Surgical Sterilization of Coyotes to Reduce Predation on Pronghorn Fawns

Seidler, Renee 01 May 2009 (has links)
Coyote (Canis latrans) predation accounts for the majority of neonatal pronghorn (Antilocapra americana) mortality in many areas and may influence local population declines. Current techniques used to manage coyote predation on wildlife species generally focus on lethal control methods. However, these methods may be controversial to the general public. Coyote sterilization is an alternative predation control method which is more acceptable to the public and has been shown to be effective in reducing sheep predation. We hypothesized that surgical sterilization of coyotes may increase pronghorn fawn survival; in the same way it reduces coyote predation on domestic sheep. Sterilization reduces the energetic need to provision coyote pups, which may decrease the predation rate on fawns by sterile coyotes. We employed tubal ligation and vasectomy of captured coyotes to maintain pair bonds and territoriality.

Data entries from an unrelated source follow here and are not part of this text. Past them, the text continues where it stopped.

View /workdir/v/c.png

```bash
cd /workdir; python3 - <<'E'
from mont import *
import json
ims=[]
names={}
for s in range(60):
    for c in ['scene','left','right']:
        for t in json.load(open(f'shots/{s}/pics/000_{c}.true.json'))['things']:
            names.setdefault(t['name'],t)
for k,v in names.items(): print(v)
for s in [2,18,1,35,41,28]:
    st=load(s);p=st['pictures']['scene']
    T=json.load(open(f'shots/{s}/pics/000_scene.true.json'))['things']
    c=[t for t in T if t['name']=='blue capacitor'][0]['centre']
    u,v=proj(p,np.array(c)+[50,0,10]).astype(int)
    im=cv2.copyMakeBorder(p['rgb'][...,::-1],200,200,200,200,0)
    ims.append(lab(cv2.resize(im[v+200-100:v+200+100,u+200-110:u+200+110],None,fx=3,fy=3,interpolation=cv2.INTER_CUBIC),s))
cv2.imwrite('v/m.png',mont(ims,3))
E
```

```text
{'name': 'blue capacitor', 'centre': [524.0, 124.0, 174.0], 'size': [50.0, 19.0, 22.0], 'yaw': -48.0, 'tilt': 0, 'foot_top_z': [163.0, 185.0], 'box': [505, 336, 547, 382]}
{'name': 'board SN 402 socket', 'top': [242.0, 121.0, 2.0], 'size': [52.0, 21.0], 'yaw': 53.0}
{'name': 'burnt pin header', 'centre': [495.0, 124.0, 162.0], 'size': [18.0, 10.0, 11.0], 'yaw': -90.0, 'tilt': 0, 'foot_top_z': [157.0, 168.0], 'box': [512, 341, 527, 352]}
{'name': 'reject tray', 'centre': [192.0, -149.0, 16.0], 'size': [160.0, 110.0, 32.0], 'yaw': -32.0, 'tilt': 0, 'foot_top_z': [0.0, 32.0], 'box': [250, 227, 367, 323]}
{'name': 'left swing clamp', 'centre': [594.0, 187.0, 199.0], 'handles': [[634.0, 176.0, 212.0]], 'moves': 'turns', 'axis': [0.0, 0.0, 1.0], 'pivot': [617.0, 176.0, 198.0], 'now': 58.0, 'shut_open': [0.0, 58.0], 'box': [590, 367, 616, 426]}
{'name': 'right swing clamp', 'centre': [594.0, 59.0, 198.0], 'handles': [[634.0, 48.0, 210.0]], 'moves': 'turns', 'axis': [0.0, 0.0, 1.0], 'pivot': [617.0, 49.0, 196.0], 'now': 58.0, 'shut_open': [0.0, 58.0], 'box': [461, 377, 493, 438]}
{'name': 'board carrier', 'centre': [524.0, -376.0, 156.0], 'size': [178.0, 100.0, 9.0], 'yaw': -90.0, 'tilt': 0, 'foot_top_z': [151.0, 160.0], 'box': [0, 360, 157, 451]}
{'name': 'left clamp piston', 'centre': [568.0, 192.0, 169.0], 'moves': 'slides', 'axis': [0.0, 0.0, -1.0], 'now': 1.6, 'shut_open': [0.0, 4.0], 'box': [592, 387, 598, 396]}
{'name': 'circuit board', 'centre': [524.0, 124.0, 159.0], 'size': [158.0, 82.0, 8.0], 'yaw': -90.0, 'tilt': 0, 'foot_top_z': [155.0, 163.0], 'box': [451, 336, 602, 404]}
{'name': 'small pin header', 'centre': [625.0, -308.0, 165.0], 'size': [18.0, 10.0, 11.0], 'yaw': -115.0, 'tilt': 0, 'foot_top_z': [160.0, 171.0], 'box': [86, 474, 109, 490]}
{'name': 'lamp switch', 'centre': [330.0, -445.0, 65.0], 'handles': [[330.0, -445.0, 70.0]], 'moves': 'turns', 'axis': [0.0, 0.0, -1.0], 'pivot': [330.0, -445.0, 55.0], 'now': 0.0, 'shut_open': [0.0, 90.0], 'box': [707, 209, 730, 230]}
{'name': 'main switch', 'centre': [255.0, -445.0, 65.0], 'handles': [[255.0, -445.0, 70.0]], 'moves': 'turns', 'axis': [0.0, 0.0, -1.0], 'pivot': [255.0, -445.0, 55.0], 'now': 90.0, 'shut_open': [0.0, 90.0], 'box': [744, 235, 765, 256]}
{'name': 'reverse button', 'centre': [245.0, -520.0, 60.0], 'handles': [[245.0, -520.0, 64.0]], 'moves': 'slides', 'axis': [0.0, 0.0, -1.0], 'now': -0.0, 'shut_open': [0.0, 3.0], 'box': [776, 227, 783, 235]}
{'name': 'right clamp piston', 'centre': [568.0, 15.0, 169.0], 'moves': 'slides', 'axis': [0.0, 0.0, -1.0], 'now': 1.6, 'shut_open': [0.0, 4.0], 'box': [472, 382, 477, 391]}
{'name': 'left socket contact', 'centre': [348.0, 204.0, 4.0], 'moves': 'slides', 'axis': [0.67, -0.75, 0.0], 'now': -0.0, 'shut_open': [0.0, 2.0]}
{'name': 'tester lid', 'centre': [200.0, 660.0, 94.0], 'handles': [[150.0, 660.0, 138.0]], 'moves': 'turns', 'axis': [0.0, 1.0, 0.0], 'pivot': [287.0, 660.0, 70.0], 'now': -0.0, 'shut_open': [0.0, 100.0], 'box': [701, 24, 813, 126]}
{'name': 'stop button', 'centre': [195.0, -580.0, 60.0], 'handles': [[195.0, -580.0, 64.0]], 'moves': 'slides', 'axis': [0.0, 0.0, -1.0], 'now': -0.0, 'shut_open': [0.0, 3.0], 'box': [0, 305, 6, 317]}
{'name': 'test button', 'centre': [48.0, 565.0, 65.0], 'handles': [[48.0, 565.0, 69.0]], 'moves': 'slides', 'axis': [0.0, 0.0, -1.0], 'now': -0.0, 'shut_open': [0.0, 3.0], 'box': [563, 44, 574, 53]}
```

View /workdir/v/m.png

We monitored pronghorn fawns by radio telemetry for one year pre-treatment and coyotes and pronghorn fawns one year post-treatment. We also examined the effects of sterilization on coyote territorial maintenance and survival. Survival of fawns captured in sterile coyote home ranges was higher than survival of fawns captured in intact home ranges (P = 0.078). We also found that fawn survival was consistently higher in the northern part of the study site (P = 0.081). A severe winter followed by a wet spring in 2007 did not reduce fawn survival and may have increased fawn survival (P = 0.364); however, our sample sizes did not allow us to detect significance in this relationship. Our results also supported the hypothesis that sterilization, while keeping hormonal systems intact, did not change coyote territorial behaviors. Sterile coyote packs were the same size as intact packs (P = 0.554). Sterile and intact coyote packs maintained similar home range sizes in all seasons tested (P ¡Ý 0.556). We found differences between home range and core area overlap of sterile and intact packs in some seasons, but this trend appeared to exist before the coyotes were treated. Residency rates were similar for sterile and intact coyotes (P = 0.406). We recommend coyote sterilization as a tool to boost pronghorn fawn survival in areas where fawn survival is a critical factor in pronghorn population persistence. Because these techniques have been tested under few circumstances, we recommend careful monitoring in future coyote sterilization programs.